Van Gogh expressed both praise and criticism of the series. He particularly admired the sheets No One Can Pull a Man’s Strings as Well as Me (Y en a pas deux comme moi pour travailler un homme) and One Must End Where One Begins (Il faut finir par oú l’on commence). This time the poem Bernard had written to accompany the series withstood Van Gogh’s critical reading. More than the previous two poems, it was both a celebration and an apt allegorical characterization of prostitution, with Bernard making no personal judgement on the subject. Van Gogh therefore found it ‘really beautiful’. He did, however, have some reservations regarding the execution of the figures in the other drawings. He felt that they were ‘too vague, too little flesh and bone properly built up’. Despite this critique, Van Gogh appreciated the concept and purpose underlying the drawings: ‘It doesn’t matter; it’s already something altogether new and interesting, and the rest, too – at the brothel – yes, that’s what needs to be done.’

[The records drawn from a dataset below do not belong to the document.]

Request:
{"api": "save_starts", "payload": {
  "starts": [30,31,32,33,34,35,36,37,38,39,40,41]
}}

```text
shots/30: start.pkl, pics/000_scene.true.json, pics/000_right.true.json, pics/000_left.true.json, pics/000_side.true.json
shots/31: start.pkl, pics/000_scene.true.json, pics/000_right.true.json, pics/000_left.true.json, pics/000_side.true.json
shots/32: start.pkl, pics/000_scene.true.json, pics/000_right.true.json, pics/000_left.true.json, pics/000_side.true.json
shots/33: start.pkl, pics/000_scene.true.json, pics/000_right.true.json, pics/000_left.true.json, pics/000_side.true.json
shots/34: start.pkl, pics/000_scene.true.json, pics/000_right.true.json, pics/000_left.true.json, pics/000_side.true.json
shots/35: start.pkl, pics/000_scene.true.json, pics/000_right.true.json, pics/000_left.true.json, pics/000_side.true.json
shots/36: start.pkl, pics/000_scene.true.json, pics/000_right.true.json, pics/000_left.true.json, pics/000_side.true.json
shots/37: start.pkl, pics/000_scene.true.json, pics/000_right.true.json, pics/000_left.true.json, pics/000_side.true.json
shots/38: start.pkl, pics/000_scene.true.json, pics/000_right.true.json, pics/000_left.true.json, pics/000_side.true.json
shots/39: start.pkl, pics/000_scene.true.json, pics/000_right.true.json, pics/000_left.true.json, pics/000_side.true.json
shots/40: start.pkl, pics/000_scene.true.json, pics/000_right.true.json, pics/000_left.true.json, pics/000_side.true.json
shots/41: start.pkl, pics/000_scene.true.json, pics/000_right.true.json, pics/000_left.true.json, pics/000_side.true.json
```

Vincent van Gogh, The Brothel (Le Lupanar), 1888, oil on canvas, 33 × 41 cm, The Barnes Foundation, Philadelphia

Vincent van Gogh, The Brothel (Le Lupanar), 1888, oil on canvas, 33 × 41 cm, The Barnes Foundation, Philadelphia

Although Van Gogh had a strong desire to paint brothels, he faced a significant challenge: his own insecurity when it came to painting from his imagination. Owing to financial constraints, he could not afford to hire sex workers from the brothel in Arles to pose for him, making imagination essential if he wished to capture such scenes. Eventually, Bernard’s incessant supply of imaginary brothel drawings spurred Van Gogh to attempt painting comparable scenes from the imagination twice. In the first painting, which is unknown today, Van Gogh depicted a night café where sex workers cater to their patrons. The second imaginary painting portrays an anecdotal, flirtatious interaction between a sex worker and a customer in the parlour of a brothel . Van Gogh drew inspiration almost entirely from Bernard’s Brothel Scene (the drawing Van Gogh received on 23 June), as well as Anquetin’s Le Mirliton (see ). However, Van Gogh kept this second attempt hidden from Bernard, possibly because he was dissatisfied with the result.

After Paul Gauguin (1848–1903) joined Van Gogh in Arles, the two artists made several ‘forays’ into brothels together. Van Gogh saw this as an opportunity to finally paint a brothel scene based on real-life observation. However, his plans to work in the brothels never came to fruition. Gauguin, on the other hand, used the experience of the visit to paint an imaginary brothel scene afterwards, thus confronting Van Gogh in the same way Bernard had done previously. The brothel thus again became a backdrop that highlighted Van Gogh’s inability to paint from imagination. This limitation hindered his progress in exploring the subject further, which likely left him frustrated. Discussions between Gauguin and Van Gogh about painting from imagination versus painting from reality often escalated into heated arguments. As for his friends’ imaginary brothel scenes, Van Gogh would never become more than a commentator.

Joost van der Hoeven
January 2024

Citation

Joost van der Hoeven, ‘Brothel Scenes by Emile Bernard’, catalogue entry in Contemporaries of Van Gogh 1: Works Collected by Theo and Vincent, Joost van der Hoeven (ed.), Amsterdam: Van Gogh Museum, 2024.